The Simon Snow series, Book 1

St. Martin's Griffin
Fiction, YA Fantasy/Romance
Themes: Cross-Genre, Diversity, Ghosts, Girl Power, Hidden Wonders, Magic Workers, Schools, Vampires
****

Description

Simon Snow was a wretched orphan in modern London, with no clue who he was or where he belonged, if anywhere... until he erupted with magic that burned his latest foster home down (while sparing the occupants, transporting them blocks away). That was when the Mage, leader of the Coven of English mages, found him and whisked him off to the Watford School of Magicks. That was when Simon learned that he might be the answer to an ancient prophecy about the "Chosen One", the most powerful magician to ever live, who will save the magical world from a terrible threat. And that was when Simon discovered he had a deadly enemy in a magic-nullifying force known as the Insidious Humdrum. Well, two enemies: in his first year at Watford, he was paired with the world's worst and most evil (and almost certainly vampiric) roommate in the body of Tyrannus Basilton "Baz" Pitch-Grimm.
Baz is descended from two long lines of powerful Old Families. Simon is still an orphan of unknown parentage. Baz is impeccably groomed and a top Watford student in every subject. Simon is neither. Baz has perfect command of his powers, while Simon just explodes at random despite his best efforts. And Baz has spent the past seven school years trying to humiliate, endanger, and kill Simon and his friends, genius Penelope and beautiful girlfriend Agatha. He even tried to feed Simon to the chimera in the Wandering Wood. This year, Simon's last at Watford, he can't imagine what the beastly Baz has in store for him. Except what Baz has in store is nothing, because he's gone missing.
Simon should be relieved. Instead, he can't stop thinking about his roommate and enemy. Is this Baz's most devious plot yet to end Simon Snow, or is his roommate in trouble - and, if so, why does he find himself caring so much? Then Baz's dead mother visits their room, charging Simon with helping her son avenge her death... if he can find both the boy and the killer.
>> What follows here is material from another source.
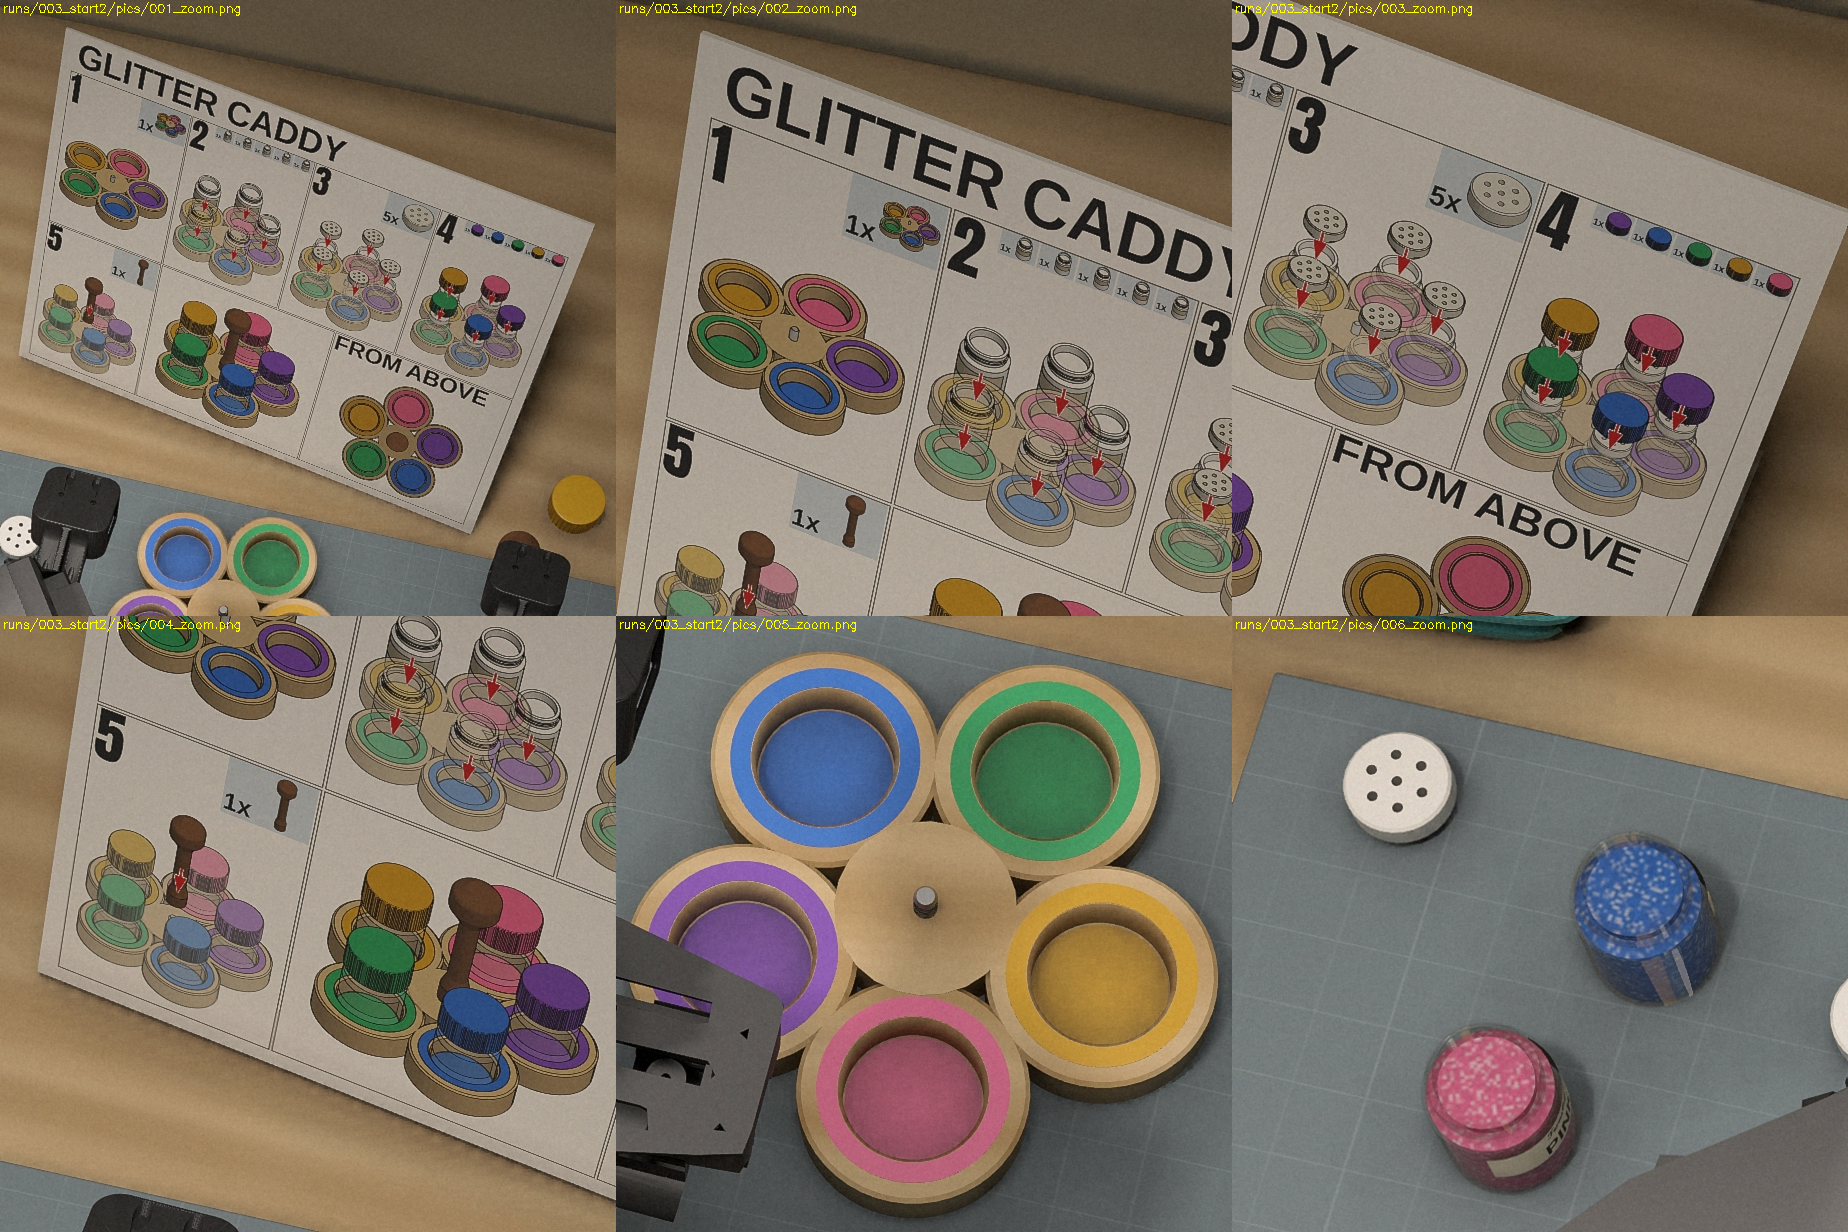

Meanwhile, the clock ticks down on Simon's prophecised destiny, and the Humdrum only grows bolder by the minute, yet Simon's protector and mentor the Mage is more scarce than ever. This final year at Watford is going to be his most explosive yet, in more ways than anyone can possibly imagine.

Review

I read and very much enjoyed Rowell's standalone novel Fangirl, about a young woman who finds strength and comfort in a fictional fantasy franchise about Simon Snow (with clear nods to Harry Potter). According to the end notes, when Rowell finished that book, she couldn't let go of Simon, whose story was alluded to in clips from both "canon" work and the character's fanfic, so she decided to write his story. This is an unusual approach to writing a story, particularly a fantasy story. I'm still processing how well that paid off.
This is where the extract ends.